Abstract

ABSTRACTRecent accessibility to biotechnology has given rise to ‘bio art’, an art form that operates within the process of life itself on a genetic or transgenic level. Works include Eduardo Kac's GFP Bunny (2000), a genetically modified fluorescent rabbit, and Marta de Menezes' manipulated butterflies (1999). Simultaneously, artists have begun to use dead animals in their work, with duo Snaebjornsdottir/Wilson tracing the cultural afterlife of stuffed polar bears (nanoq, 2004), and Andrea Roe creating automata from animal skin and motors (e.g. Seagull, 2004). These trends, ‘animal life’ and ‘animal death’ at first seem diametrically opposed; however, this article argues that they cannot be separated. Together, they represent a preoccupation with the appearance of animals in contemporary society. Where bio art seemingly moves ‘beyond the surface’ to manipulate life, it also collapses the surface—depth distinction by working within the realm of appearances, i.e. it is the skin of Kac's rabbit that glows and the wing colouration of de Menezes’ butterflies that has been altered. The use of taxidermy in art similarly investigates appearances, with skin being a metaphor for the separation of human and non-human animals. Writing about objects rather than animals, Anzieu suggests that there is something pathological about the projection of skin onto non-human entities, about the need to reify those skins.
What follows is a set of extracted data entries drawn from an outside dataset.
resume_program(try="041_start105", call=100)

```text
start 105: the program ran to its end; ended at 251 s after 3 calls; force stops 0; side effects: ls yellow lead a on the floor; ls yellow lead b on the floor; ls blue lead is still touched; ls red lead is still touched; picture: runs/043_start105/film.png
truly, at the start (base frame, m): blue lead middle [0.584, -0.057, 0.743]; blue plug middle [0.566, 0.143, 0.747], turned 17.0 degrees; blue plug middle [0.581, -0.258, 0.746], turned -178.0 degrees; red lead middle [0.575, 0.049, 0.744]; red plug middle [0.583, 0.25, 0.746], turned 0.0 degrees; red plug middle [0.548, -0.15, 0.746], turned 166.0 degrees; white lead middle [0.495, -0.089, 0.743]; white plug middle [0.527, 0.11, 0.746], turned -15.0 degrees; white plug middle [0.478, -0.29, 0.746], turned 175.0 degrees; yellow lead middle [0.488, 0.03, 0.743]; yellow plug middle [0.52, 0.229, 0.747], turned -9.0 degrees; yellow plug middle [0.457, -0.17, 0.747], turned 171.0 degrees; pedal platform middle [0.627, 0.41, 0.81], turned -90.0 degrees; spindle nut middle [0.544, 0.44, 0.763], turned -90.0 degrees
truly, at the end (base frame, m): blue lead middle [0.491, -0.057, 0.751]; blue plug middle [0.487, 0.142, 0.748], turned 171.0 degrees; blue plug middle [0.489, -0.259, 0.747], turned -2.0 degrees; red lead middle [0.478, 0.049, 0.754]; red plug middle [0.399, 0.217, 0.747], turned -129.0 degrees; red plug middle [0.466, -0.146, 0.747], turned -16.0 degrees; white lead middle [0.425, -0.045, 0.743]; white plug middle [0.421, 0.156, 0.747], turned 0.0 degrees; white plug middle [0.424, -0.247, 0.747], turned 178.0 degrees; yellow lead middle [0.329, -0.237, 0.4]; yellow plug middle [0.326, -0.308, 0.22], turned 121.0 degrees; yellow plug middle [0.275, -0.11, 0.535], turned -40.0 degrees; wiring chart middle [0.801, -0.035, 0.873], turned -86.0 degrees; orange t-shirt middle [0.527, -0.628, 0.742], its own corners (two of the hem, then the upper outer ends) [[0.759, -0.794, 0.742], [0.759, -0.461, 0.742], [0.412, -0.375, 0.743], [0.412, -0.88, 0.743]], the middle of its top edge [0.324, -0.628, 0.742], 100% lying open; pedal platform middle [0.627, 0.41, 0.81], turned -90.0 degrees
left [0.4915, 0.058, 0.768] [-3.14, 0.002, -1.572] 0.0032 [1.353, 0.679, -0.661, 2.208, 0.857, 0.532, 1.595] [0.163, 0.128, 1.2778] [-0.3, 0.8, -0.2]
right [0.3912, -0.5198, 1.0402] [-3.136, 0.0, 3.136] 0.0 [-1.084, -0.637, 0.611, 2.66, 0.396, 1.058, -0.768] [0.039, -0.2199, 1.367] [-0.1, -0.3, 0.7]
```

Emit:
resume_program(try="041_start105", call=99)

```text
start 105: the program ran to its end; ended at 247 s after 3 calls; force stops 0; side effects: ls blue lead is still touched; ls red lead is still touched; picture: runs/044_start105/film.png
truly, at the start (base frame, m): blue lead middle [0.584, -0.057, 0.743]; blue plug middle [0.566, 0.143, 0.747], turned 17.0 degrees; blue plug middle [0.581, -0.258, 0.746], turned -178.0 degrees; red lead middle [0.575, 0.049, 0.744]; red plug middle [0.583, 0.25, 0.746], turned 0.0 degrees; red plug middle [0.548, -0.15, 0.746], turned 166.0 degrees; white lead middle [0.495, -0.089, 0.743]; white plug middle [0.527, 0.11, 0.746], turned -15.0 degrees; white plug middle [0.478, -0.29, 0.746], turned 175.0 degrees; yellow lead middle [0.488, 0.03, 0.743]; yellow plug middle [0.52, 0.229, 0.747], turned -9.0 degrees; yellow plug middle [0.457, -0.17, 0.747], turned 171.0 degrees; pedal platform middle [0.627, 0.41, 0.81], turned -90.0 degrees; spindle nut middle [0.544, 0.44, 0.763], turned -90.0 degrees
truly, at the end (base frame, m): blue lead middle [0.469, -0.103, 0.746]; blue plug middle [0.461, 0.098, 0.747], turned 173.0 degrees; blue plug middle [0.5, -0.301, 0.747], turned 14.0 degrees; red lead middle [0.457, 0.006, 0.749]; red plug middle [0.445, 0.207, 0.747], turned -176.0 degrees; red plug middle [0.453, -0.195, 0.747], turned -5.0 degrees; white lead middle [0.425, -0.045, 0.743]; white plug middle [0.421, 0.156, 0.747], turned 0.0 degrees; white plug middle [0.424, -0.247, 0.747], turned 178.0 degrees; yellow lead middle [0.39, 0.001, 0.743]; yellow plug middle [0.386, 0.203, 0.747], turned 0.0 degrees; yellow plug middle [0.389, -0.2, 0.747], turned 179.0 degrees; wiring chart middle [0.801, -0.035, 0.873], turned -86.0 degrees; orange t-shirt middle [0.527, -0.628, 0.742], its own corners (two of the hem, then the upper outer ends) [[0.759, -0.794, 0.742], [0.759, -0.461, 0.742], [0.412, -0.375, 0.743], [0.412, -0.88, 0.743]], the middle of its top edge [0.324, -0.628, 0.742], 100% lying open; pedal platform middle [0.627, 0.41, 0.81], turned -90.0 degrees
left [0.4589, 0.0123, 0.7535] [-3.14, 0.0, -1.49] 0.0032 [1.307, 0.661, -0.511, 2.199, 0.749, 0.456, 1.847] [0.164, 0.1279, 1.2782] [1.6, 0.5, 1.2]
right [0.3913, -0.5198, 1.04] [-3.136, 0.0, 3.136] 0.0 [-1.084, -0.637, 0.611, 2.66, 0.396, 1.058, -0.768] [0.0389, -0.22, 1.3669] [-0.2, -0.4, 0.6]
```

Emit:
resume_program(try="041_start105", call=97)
It is a projection that stands, for him, as testament to the unfinished formation of human subjects who, in order to confirm the coherency of their subject-hood, must continually reaffirm their own skin-borders. This article examines the animalization of the skin-border, with skin — the use of skin, the showing of non-human animal skin — playing a vital role in the complex interrelation of zoe, ‘natural life’, and bios, ‘political life’, and addresses, more specifically, how these issues have been taken up by contemporary artists.